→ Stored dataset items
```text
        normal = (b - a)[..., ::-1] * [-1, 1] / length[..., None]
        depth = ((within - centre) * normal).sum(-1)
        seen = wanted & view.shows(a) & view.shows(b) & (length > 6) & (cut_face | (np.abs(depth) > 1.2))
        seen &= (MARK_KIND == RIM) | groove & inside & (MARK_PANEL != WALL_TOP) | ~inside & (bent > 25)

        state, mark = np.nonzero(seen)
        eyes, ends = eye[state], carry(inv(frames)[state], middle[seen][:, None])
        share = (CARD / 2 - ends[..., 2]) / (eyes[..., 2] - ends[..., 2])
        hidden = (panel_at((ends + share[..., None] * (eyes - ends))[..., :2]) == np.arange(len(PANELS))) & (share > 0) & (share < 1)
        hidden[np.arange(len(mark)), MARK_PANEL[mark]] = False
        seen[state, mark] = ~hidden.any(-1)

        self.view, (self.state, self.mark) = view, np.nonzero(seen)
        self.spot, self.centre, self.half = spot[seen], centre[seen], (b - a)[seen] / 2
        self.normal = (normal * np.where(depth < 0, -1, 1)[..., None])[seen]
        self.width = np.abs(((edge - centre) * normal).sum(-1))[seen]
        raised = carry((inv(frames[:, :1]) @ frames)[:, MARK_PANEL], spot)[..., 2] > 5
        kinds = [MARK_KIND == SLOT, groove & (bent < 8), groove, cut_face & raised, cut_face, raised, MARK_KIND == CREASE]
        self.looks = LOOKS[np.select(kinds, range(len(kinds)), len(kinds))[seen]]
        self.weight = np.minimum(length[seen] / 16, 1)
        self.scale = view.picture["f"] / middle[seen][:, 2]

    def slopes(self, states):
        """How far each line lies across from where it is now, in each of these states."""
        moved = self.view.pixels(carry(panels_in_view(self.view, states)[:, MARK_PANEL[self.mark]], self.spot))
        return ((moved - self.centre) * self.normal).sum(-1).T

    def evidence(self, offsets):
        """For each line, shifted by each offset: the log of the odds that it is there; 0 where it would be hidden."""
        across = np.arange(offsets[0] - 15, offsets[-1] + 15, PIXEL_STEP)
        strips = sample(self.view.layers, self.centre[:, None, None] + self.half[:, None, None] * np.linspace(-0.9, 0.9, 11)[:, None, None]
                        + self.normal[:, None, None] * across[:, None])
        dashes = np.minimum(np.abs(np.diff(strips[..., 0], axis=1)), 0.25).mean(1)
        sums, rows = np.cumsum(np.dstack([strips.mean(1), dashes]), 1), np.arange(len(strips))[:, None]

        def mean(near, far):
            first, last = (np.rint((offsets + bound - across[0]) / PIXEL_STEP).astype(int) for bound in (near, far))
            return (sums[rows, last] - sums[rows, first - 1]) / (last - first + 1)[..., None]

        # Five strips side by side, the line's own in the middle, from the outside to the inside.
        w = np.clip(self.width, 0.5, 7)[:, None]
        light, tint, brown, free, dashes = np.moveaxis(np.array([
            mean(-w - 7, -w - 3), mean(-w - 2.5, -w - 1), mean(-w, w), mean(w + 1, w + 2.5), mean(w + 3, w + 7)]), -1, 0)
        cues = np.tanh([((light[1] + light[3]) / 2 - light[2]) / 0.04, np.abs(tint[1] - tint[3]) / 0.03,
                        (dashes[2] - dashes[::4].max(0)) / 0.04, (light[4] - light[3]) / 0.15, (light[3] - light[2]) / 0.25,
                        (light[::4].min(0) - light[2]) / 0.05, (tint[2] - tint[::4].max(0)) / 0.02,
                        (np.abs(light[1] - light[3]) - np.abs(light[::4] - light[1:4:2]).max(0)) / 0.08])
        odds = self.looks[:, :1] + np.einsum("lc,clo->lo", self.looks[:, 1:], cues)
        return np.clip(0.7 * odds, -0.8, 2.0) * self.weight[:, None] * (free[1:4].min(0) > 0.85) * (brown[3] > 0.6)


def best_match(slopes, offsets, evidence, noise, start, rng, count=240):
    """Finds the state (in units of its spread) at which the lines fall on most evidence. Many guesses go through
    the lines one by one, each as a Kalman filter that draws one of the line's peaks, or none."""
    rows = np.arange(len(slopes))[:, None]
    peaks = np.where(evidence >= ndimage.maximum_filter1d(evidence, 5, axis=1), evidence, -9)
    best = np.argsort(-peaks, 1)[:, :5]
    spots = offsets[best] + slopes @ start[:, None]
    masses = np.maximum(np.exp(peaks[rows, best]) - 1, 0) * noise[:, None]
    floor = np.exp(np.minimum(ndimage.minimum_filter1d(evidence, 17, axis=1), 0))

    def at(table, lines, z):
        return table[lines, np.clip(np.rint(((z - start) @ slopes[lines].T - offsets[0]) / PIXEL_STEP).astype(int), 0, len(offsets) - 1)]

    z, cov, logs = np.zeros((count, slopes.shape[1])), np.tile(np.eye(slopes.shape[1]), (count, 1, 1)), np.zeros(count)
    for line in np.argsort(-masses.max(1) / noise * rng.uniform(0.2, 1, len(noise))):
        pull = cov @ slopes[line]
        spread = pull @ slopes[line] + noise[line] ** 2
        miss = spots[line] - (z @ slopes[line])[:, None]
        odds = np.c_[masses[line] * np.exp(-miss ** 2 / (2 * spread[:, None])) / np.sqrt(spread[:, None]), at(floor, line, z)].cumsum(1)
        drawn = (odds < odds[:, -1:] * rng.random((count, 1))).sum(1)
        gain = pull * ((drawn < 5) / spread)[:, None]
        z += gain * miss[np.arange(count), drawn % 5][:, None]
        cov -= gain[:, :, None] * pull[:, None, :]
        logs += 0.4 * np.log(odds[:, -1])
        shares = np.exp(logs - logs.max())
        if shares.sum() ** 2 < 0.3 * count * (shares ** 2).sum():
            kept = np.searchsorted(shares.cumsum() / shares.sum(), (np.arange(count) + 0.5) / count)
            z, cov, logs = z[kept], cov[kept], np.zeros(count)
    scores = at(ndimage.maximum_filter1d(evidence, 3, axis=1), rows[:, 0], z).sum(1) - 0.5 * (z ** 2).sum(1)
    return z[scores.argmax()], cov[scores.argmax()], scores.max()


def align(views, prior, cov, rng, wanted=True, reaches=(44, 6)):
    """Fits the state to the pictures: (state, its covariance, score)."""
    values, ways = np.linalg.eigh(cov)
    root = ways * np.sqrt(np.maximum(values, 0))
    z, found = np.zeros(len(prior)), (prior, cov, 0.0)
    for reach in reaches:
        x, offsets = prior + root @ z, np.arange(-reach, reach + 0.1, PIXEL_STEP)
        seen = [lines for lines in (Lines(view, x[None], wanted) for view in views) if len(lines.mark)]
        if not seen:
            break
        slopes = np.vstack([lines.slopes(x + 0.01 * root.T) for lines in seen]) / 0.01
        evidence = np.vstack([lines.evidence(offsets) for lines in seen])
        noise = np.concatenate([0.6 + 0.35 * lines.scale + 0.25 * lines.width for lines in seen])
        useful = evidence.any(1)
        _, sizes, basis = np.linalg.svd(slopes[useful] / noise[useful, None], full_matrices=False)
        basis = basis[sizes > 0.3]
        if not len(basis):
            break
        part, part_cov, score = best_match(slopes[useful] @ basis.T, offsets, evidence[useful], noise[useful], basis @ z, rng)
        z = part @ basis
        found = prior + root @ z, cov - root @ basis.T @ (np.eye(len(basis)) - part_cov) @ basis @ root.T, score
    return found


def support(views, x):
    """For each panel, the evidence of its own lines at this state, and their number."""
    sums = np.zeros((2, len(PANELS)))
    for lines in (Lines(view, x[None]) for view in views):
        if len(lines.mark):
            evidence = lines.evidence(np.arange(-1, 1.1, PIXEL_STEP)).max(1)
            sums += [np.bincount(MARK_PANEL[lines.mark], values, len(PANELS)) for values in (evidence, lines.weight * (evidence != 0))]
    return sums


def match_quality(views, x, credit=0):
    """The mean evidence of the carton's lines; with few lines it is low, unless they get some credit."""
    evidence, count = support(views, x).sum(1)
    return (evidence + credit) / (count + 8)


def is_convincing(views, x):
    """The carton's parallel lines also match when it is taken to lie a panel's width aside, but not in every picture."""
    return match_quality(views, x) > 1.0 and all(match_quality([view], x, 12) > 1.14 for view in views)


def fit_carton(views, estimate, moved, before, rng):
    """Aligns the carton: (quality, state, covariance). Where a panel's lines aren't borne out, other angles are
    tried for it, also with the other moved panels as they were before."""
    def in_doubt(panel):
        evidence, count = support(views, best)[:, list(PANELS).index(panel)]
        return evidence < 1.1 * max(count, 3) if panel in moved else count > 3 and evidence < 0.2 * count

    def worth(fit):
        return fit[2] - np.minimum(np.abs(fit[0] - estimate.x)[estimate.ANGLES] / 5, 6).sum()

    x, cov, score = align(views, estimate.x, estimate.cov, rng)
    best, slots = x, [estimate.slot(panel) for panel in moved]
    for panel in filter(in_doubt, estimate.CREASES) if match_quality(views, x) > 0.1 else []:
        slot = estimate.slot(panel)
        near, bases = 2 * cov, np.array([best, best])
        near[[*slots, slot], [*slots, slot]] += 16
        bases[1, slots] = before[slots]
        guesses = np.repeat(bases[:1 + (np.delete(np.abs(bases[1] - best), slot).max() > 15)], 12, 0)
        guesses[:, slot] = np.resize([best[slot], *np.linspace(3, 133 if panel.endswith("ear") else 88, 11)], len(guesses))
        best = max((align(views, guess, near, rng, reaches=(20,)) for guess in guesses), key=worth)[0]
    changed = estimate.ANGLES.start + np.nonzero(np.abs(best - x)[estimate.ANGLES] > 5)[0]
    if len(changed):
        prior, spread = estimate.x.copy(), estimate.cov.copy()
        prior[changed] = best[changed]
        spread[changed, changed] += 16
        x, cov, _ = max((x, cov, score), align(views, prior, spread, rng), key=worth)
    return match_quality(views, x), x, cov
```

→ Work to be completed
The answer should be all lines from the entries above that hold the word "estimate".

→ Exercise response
def fit_carton(views, estimate, moved, before, rng):
        return fit[2] - np.minimum(np.abs(fit[0] - estimate.x)[estimate.ANGLES] / 5, 6).sum()
    x, cov, score = align(views, estimate.x, estimate.cov, rng)
    best, slots = x, [estimate.slot(panel) for panel in moved]
    for panel in filter(in_doubt, estimate.CREASES) if match_quality(views, x) > 0.1 else []:
        slot = estimate.slot(panel)
    changed = estimate.ANGLES.start + np.nonzero(np.abs(best - x)[estimate.ANGLES] > 5)[0]
        prior, spread = estimate.x.copy(), estimate.cov.copy()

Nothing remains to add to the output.